Newswise — Toxins produced during harmful algal blooms may be more harmful to people than previously known.
Researchers at The University of Toledo College of Medicine and Life Sciences sought out to examine how microcystin might affect individuals with non-alcoholic fatty liver disease, a widespread condition that is frequently asymptomatic. They found the toxin can significantly amplify the disease at levels below what would harm a healthy liver.
The study, published last month in the journal Toxins, follows earlier research from UToledo that found clear evidence that microcystin exposure worsens the severity of pre-existing colitis. Microcystin is a by-product of the cyanobacteria found in what is commonly known as blue-green algae.
"The take home message from our research is there are certain groups of people who need to pay extra attention and may be more susceptible to microcystin toxins. We may need to explore special preventative guidelines for those people in terms of how much microcystin they are exposed to through drinking water or other means," said Dr. David Kennedy, an assistant professor of medicine at UToledo and one of the study's lead authors.
Aided by nutrient runoff and warming waters, seasonal blooms of blue-green algae are flourishing across much of the United States. Not all algal blooms produce toxins, but many do.
Potentially dangerous concentrations of microcystin have been found this year in ponds in New York City's Central Park, along the Mississippi Gulf Coast, reservoirs in California, and a portion of Lake Erie's coastline near Toledo.
While no human deaths have been linked to microcystin in the United States, deaths have been reported elsewhere -- most notably among a group of kidney dialysis patients in Brazil. There also have been reports this year of pet dogs dying after exposure to blue-green algae in Texas, North Carolina and Georgia.
With annual blooms becoming more frequent and intense, researchers in the UToledo College of Medicine and Life Sciences wanted to better understand how the toxins might affect people already suffering from conditions that affect organ systems microcystin is known to attack, such as the liver.

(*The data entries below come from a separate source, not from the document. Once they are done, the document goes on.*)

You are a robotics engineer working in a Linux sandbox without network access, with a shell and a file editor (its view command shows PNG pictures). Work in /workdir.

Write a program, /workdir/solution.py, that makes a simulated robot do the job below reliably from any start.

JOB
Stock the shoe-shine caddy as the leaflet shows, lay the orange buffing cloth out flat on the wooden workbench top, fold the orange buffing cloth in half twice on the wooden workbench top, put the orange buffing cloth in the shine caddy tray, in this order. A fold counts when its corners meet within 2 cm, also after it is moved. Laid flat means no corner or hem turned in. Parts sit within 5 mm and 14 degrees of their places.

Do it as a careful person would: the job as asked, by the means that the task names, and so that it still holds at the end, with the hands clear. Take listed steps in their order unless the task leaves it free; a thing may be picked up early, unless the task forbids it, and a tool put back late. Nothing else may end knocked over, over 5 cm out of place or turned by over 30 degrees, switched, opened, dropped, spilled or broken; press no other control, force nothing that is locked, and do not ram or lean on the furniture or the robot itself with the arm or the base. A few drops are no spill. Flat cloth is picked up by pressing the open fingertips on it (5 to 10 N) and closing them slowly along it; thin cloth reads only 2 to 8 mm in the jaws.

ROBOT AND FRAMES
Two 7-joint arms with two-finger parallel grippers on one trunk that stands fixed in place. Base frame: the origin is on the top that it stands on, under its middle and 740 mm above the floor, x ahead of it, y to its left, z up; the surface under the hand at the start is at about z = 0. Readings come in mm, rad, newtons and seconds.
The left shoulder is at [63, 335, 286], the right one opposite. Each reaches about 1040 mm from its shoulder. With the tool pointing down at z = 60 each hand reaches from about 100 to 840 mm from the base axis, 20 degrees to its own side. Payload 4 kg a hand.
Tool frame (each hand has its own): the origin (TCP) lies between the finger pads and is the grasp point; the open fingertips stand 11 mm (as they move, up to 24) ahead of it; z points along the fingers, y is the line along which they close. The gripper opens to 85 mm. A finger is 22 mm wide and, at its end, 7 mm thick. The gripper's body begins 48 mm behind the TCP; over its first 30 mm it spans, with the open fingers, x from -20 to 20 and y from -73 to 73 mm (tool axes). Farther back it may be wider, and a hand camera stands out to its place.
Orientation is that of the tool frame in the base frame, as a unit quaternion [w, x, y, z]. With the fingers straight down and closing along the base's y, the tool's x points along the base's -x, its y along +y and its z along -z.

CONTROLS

"It's a gray area in terms of what microcystin is really doing to you if you have a pre-existing disease state. Are you more susceptible? Are we going to have to go back and revaluate what we consider safe in a person with a pre-existing disease state? It's important we start providing answers to these questions," said Dr. Steven Haller, UToledo assistant professor of medicine.
In the liver study, researchers examined how chronic, low-level exposure of microcystin affected mice with non-alcoholic fatty liver disease compared to mice with healthy livers.
At microcystin ingestion levels below the No Observed Adverse Effect Level for healthy mice, analysis showed significant exacerbation of liver damage in mice with fatty liver disease. Researchers observed no liver damage in mice who started the experiment with healthy livers.
"Current exposure limits from the World Health Organization and the U.S. Environmental Protection Agency for humans are based off studies done in healthy animals," Haller said. "The results of this study suggest there may be a need to review those guidelines for people with pre-existing conditions."
They also noted major differences in how microcystin was processed handled by the kidneys in the two test groups.
In mice with non-alcoholic fatty liver disease, elevated levels of microcystin were found in the blood plasma, but were not detectable in the plasma of healthy mice. Mice with non-alcoholic fatty liver disease also excreted far less microcystin in their urine.
The differences seen in how microcystin was processed between the two test groups suggests that kidney function may play an important role in the increased susceptibility of the mice with pre-existing liver disease.
"This may be highly relevant to help us understand the deaths that occurred in kidney dialysis patients, and point to the need to pay particular attention to at-risk patient populations as we design preventative, diagnostic and therapeutic strategies," Kennedy said.
The results from the liver study build on prior work from Kennedy and Haller looking at how microcystin exposure might affect individuals with inflammatory bowel disease, another common condition that impacts an estimated 1 million Americans.
In that study, published in June, the researchers demonstrated that exposure to MC-LR prolongs and worsens the severity of pre-existing colitis, contributing to significant weight loss, bleeding, and higher numbers of signaling molecules that cause inflammation.
"Based on this data we're coming up with insights into how we can potentially treat exposures if they do occur," Kennedy said. "This is giving us a number of insights into how we might help patients, especially patients who are vulnerable or susceptible if there was an exposure."
The lead author of the paper published in August was doctoral student Apurva Lad. Doctoral student Robin Su was the author on the paper about inflammatory bowel disease published in June.